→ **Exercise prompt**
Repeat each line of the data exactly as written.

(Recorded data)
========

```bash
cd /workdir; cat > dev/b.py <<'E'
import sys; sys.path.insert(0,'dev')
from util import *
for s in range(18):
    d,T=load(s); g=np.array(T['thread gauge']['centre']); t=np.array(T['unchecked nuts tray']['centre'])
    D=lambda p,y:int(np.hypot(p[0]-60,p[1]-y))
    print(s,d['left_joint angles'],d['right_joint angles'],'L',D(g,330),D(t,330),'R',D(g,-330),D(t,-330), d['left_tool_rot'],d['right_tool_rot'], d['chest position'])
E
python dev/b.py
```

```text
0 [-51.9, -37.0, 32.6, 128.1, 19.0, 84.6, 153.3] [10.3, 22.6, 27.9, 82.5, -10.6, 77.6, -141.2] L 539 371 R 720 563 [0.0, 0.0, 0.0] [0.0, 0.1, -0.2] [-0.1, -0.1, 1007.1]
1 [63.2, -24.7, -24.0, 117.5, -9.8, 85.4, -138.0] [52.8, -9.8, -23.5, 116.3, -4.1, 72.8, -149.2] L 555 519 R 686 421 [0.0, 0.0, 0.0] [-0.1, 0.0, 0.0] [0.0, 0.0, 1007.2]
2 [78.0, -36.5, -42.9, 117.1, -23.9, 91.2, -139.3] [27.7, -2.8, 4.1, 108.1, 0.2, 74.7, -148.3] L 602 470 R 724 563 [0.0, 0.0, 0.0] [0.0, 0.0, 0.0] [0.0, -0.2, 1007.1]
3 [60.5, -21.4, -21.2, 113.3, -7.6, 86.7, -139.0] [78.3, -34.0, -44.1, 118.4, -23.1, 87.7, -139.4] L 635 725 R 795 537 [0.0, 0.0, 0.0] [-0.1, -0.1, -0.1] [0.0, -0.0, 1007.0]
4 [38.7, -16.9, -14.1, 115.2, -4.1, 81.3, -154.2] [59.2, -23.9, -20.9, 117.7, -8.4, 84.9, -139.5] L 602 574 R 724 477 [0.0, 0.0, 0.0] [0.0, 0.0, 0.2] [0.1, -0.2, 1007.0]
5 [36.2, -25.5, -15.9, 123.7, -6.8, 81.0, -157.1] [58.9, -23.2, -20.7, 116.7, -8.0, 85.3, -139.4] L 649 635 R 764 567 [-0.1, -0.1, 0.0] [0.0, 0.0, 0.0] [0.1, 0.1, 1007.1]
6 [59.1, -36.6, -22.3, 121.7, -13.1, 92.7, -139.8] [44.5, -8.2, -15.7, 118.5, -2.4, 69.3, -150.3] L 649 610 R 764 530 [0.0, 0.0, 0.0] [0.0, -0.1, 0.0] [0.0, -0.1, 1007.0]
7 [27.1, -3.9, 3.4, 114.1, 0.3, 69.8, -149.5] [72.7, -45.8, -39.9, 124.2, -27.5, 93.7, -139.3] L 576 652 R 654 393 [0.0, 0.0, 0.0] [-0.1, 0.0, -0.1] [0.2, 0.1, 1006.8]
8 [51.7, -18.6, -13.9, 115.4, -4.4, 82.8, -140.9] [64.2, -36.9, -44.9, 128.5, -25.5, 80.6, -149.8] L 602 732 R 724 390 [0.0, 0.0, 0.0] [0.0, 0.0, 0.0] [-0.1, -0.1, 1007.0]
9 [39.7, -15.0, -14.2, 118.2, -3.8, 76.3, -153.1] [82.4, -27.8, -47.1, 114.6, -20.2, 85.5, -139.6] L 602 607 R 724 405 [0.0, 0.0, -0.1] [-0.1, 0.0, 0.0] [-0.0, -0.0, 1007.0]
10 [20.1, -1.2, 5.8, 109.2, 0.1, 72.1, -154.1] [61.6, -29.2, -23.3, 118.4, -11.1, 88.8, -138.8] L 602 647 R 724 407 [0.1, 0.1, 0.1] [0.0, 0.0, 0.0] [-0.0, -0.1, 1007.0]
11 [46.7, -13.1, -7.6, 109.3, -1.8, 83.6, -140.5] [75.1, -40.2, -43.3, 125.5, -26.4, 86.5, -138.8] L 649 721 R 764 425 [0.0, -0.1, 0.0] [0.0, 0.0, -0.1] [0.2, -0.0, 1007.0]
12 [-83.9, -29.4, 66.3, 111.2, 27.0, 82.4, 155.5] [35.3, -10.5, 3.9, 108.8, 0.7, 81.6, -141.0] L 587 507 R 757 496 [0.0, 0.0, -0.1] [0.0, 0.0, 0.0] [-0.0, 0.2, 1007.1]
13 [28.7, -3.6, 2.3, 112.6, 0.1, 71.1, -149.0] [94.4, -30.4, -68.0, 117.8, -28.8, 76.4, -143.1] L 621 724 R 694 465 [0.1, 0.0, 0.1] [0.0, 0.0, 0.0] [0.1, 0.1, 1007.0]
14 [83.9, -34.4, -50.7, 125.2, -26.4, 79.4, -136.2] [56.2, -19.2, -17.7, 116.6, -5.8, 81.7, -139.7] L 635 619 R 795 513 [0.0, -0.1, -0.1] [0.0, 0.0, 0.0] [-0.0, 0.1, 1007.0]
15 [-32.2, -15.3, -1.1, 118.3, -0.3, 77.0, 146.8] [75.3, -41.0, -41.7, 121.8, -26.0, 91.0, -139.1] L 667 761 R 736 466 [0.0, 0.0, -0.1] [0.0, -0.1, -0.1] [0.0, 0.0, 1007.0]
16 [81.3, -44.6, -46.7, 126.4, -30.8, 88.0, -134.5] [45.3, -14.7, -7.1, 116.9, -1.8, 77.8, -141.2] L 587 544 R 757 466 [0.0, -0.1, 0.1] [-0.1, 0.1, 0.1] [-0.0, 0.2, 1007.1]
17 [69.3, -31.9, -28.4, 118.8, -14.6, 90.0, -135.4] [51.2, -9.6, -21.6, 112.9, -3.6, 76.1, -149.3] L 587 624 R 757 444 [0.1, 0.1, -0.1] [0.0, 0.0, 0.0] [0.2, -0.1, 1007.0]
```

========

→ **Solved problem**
```bash
cd /workdir; cat > dev/b.py <<'E'
import sys; sys.path.insert(0,'dev')
from util import *
for s in range(18):
    d,T=load(s); g=np.array(T['thread gauge']['centre']); t=np.array(T['unchecked nuts tray']['centre'])
    D=lambda p,y:int(np.hypot(p[0]-60,p[1]-y))
    print(s,d['left_joint angles'],d['right_joint angles'],'L',D(g,330),D(t,330),'R',D(g,-330),D(t,-330), d['left_tool_rot'],d['right_tool_rot'], d['chest position'])
E
python dev/b.py
```

```text
0 [-51.9, -37.0, 32.6, 128.1, 19.0, 84.6, 153.3] [10.3, 22.6, 27.9, 82.5, -10.6, 77.6, -141.2] L 539 371 R 720 563 [0.0, 0.0, 0.0] [0.0, 0.1, -0.2] [-0.1, -0.1, 1007.1]
1 [63.2, -24.7, -24.0, 117.5, -9.8, 85.4, -138.0] [52.8, -9.8, -23.5, 116.3, -4.1, 72.8, -149.2] L 555 519 R 686 421 [0.0, 0.0, 0.0] [-0.1, 0.0, 0.0] [0.0, 0.0, 1007.2]
2 [78.0, -36.5, -42.9, 117.1, -23.9, 91.2, -139.3] [27.7, -2.8, 4.1, 108.1, 0.2, 74.7, -148.3] L 602 470 R 724 563 [0.0, 0.0, 0.0] [0.0, 0.0, 0.0] [0.0, -0.2, 1007.1]
3 [60.5, -21.4, -21.2, 113.3, -7.6, 86.7, -139.0] [78.3, -34.0, -44.1, 118.4, -23.1, 87.7, -139.4] L 635 725 R 795 537 [0.0, 0.0, 0.0] [-0.1, -0.1, -0.1] [0.0, -0.0, 1007.0]
4 [38.7, -16.9, -14.1, 115.2, -4.1, 81.3, -154.2] [59.2, -23.9, -20.9, 117.7, -8.4, 84.9, -139.5] L 602 574 R 724 477 [0.0, 0.0, 0.0] [0.0, 0.0, 0.2] [0.1, -0.2, 1007.0]
5 [36.2, -25.5, -15.9, 123.7, -6.8, 81.0, -157.1] [58.9, -23.2, -20.7, 116.7, -8.0, 85.3, -139.4] L 649 635 R 764 567 [-0.1, -0.1, 0.0] [0.0, 0.0, 0.0] [0.1, 0.1, 1007.1]
6 [59.1, -36.6, -22.3, 121.7, -13.1, 92.7, -139.8] [44.5, -8.2, -15.7, 118.5, -2.4, 69.3, -150.3] L 649 610 R 764 530 [0.0, 0.0, 0.0] [0.0, -0.1, 0.0] [0.0, -0.1, 1007.0]
7 [27.1, -3.9, 3.4, 114.1, 0.3, 69.8, -149.5] [72.7, -45.8, -39.9, 124.2, -27.5, 93.7, -139.3] L 576 652 R 654 393 [0.0, 0.0, 0.0] [-0.1, 0.0, -0.1] [0.2, 0.1, 1006.8]
8 [51.7, -18.6, -13.9, 115.4, -4.4, 82.8, -140.9] [64.2, -36.9, -44.9, 128.5, -25.5, 80.6, -149.8] L 602 732 R 724 390 [0.0, 0.0, 0.0] [0.0, 0.0, 0.0] [-0.1, -0.1, 1007.0]
9 [39.7, -15.0, -14.2, 118.2, -3.8, 76.3, -153.1] [82.4, -27.8, -47.1, 114.6, -20.2, 85.5, -139.6] L 602 607 R 724 405 [0.0, 0.0, -0.1] [-0.1, 0.0, 0.0] [-0.0, -0.0, 1007.0]
10 [20.1, -1.2, 5.8, 109.2, 0.1, 72.1, -154.1] [61.6, -29.2, -23.3, 118.4, -11.1, 88.8, -138.8] L 602 647 R 724 407 [0.1, 0.1, 0.1] [0.0, 0.0, 0.0] [-0.0, -0.1, 1007.0]
11 [46.7, -13.1, -7.6, 109.3, -1.8, 83.6, -140.5] [75.1, -40.2, -43.3, 125.5, -26.4, 86.5, -138.8] L 649 721 R 764 425 [0.0, -0.1, 0.0] [0.0, 0.0, -0.1] [0.2, -0.0, 1007.0]
12 [-83.9, -29.4, 66.3, 111.2, 27.0, 82.4, 155.5] [35.3, -10.5, 3.9, 108.8, 0.7, 81.6, -141.0] L 587 507 R 757 496 [0.0, 0.0, -0.1] [0.0, 0.0, 0.0] [-0.0, 0.2, 1007.1]
13 [28.7, -3.6, 2.3, 112.6, 0.1, 71.1, -149.0] [94.4, -30.4, -68.0, 117.8, -28.8, 76.4, -143.1] L 621 724 R 694 465 [0.1, 0.0, 0.1] [0.0, 0.0, 0.0] [0.1, 0.1, 1007.0]
14 [83.9, -34.4, -50.7, 125.2, -26.4, 79.4, -136.2] [56.2, -19.2, -17.7, 116.6, -5.8, 81.7, -139.7] L 635 619 R 795 513 [0.0, -0.1, -0.1] [0.0, 0.0, 0.0] [-0.0, 0.1, 1007.0]
15 [-32.2, -15.3, -1.1, 118.3, -0.3, 77.0, 146.8] [75.3, -41.0, -41.7, 121.8, -26.0, 91.0, -139.1] L 667 761 R 736 466 [0.0, 0.0, -0.1] [0.0, -0.1, -0.1] [0.0, 0.0, 1007.0]
16 [81.3, -44.6, -46.7, 126.4, -30.8, 88.0, -134.5] [45.3, -14.7, -7.1, 116.9, -1.8, 77.8, -141.2] L 587 544 R 757 466 [0.0, -0.1, 0.1] [-0.1, 0.1, 0.1] [-0.0, 0.2, 1007.1]
17 [69.3, -31.9, -28.4, 118.8, -14.6, 90.0, -135.4] [51.2, -9.6, -21.6, 112.9, -3.6, 76.1, -149.3] L 587 624 R 757 444 [0.1, 0.1, -0.1] [0.0, 0.0, 0.0] [0.2, -0.1, 1007.0]
```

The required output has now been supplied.